Health Savings Account - Enrolled in Medicare

The amount you can contribute to a Health Savings Account (HSA) is limited to zero for any month you are enrolled in Medicare. Below is some general information followed by the navigation steps to enter HSA contribution amounts in the program.

Per IRS Publication 969 Health Savings Accounts and Other Tax-Favored Health Plans, on page 3:

Qualifying for an HSA

To be an eligible individual and qualify for an HSA, you must meet the following requirements.

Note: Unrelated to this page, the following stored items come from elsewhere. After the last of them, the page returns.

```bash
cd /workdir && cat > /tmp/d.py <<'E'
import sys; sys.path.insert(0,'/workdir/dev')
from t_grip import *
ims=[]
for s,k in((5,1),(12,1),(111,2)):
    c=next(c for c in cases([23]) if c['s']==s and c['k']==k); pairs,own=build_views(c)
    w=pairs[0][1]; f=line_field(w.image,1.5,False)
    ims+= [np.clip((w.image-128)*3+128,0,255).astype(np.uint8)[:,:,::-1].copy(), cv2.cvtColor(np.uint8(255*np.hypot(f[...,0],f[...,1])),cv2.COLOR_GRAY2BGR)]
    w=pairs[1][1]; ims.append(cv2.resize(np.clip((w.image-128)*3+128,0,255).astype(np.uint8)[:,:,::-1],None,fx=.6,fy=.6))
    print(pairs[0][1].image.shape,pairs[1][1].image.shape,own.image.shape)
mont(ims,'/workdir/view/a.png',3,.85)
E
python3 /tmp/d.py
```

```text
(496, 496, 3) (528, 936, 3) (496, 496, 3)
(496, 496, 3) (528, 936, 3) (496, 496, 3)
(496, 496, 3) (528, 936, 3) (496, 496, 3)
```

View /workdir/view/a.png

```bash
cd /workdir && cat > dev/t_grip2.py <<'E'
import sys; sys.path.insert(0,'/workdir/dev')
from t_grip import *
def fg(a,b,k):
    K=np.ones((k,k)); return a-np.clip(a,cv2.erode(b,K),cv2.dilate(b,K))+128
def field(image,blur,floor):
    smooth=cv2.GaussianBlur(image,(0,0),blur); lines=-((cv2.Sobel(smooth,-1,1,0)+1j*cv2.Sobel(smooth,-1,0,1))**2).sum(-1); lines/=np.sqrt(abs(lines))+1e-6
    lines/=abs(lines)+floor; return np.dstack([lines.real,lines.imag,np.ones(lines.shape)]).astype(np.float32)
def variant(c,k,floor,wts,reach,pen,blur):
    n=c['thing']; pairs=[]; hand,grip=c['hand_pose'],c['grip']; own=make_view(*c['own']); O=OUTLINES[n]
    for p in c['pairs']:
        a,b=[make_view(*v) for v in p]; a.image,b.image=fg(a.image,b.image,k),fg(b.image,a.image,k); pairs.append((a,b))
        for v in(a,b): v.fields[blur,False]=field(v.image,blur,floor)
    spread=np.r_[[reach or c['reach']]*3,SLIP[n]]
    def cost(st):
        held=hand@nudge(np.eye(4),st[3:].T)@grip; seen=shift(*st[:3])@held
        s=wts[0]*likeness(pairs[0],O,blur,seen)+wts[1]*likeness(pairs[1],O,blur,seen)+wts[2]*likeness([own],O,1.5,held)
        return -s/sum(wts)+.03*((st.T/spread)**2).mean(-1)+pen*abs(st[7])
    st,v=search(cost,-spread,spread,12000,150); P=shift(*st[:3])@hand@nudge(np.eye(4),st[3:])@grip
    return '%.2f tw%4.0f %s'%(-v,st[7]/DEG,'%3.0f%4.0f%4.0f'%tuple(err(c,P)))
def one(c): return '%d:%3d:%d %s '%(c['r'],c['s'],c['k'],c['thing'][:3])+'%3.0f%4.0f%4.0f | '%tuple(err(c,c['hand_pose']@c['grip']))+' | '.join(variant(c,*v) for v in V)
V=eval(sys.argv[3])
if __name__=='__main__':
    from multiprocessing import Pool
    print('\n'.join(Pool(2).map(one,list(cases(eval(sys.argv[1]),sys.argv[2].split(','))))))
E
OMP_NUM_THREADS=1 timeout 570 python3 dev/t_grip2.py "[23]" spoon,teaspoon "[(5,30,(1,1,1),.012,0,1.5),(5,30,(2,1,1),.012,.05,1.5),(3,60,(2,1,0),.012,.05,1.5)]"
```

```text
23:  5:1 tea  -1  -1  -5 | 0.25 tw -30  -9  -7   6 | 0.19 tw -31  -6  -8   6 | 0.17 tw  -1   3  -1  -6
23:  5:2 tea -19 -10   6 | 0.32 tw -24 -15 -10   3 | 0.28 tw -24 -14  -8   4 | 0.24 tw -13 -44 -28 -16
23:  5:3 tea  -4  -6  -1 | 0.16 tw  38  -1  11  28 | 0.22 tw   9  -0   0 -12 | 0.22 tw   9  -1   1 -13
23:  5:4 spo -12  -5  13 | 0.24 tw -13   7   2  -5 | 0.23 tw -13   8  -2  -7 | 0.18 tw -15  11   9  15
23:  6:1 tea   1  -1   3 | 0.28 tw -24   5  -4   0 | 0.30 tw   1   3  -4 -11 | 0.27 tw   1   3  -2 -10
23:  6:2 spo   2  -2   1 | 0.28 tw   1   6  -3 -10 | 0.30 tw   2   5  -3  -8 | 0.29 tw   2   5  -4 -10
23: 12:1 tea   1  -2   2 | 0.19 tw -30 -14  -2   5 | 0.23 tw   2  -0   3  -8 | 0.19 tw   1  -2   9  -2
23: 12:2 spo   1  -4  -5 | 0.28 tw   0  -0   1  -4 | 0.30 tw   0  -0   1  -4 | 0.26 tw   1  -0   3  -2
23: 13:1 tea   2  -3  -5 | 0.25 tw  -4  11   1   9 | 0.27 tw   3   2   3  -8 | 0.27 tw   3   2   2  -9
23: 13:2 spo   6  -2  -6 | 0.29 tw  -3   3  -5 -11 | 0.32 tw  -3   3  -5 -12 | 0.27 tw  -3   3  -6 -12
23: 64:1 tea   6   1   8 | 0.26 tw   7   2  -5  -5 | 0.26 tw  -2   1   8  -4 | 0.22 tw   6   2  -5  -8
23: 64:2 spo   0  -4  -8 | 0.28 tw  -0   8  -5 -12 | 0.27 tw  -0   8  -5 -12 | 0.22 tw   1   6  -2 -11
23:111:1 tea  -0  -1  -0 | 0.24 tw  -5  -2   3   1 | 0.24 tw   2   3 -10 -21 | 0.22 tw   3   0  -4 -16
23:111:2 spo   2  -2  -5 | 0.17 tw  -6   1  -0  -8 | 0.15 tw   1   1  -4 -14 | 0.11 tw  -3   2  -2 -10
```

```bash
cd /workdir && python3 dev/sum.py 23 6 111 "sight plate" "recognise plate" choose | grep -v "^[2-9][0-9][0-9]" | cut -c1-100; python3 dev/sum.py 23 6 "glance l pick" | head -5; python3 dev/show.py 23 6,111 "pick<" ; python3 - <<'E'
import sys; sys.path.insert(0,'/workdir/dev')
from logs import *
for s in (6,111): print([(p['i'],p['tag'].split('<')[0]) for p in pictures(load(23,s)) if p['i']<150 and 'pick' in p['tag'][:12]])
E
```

  • You are covered under a high deductible health plan (HDHP), described later, on the first day of the month.
  • You have no other health coverage except what is permitted under Other health coverage, later.
  • You aren’t enrolled in Medicare.
  • You can’t be claimed as a dependent on someone else’s 2020 tax return.

On page 7:

Enrolled in Medicare. Beginning with the first month you are enrolled in Medicare, your contribution limit is zero. This rule applies to periods of retroactive Medicare coverage. So, if you delayed applying for Medicare and later your enrollment is backdated, any contributions to your HSA made during the period of retroactive coverage are considered excess. See Excess contributions, later.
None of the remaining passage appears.